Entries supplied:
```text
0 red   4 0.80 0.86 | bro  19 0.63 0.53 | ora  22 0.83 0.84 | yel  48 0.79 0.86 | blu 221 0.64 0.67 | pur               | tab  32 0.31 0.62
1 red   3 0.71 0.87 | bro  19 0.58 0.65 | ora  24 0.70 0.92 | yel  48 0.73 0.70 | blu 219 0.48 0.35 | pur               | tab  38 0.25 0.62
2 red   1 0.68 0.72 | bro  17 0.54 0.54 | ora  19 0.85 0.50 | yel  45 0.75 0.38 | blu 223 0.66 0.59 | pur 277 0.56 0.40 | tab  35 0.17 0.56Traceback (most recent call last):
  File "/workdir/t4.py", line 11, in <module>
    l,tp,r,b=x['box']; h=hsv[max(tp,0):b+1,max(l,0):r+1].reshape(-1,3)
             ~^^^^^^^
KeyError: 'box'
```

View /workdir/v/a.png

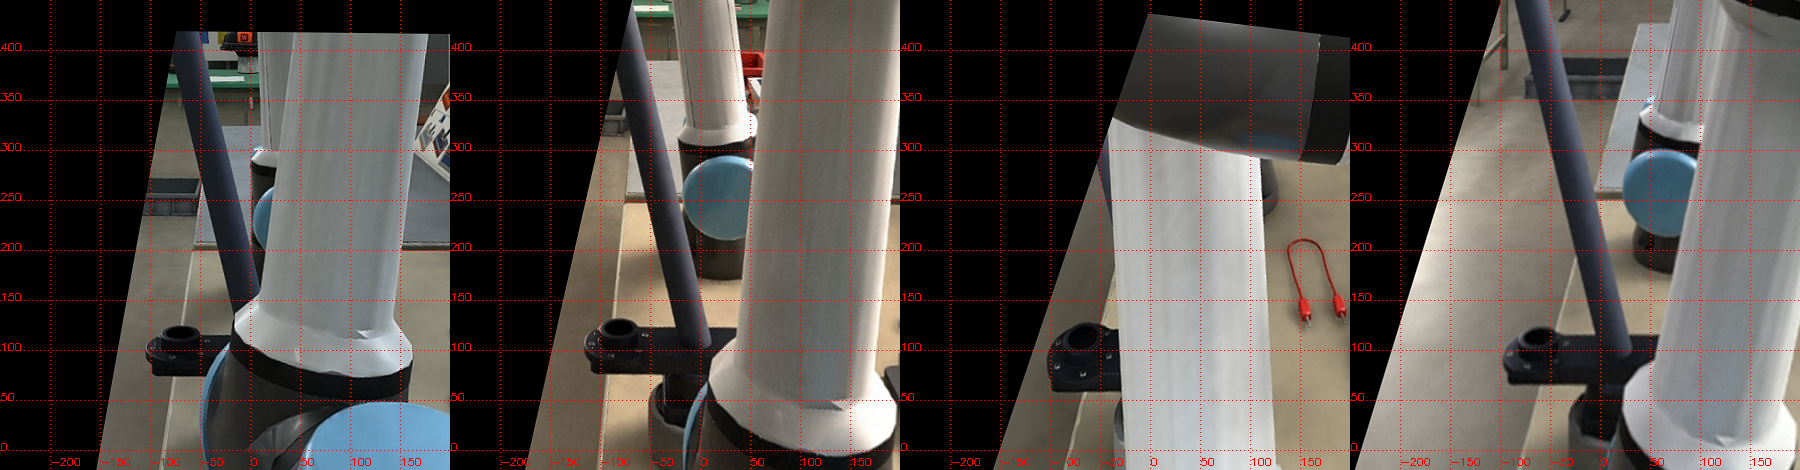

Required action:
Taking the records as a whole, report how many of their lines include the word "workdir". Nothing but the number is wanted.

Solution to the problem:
2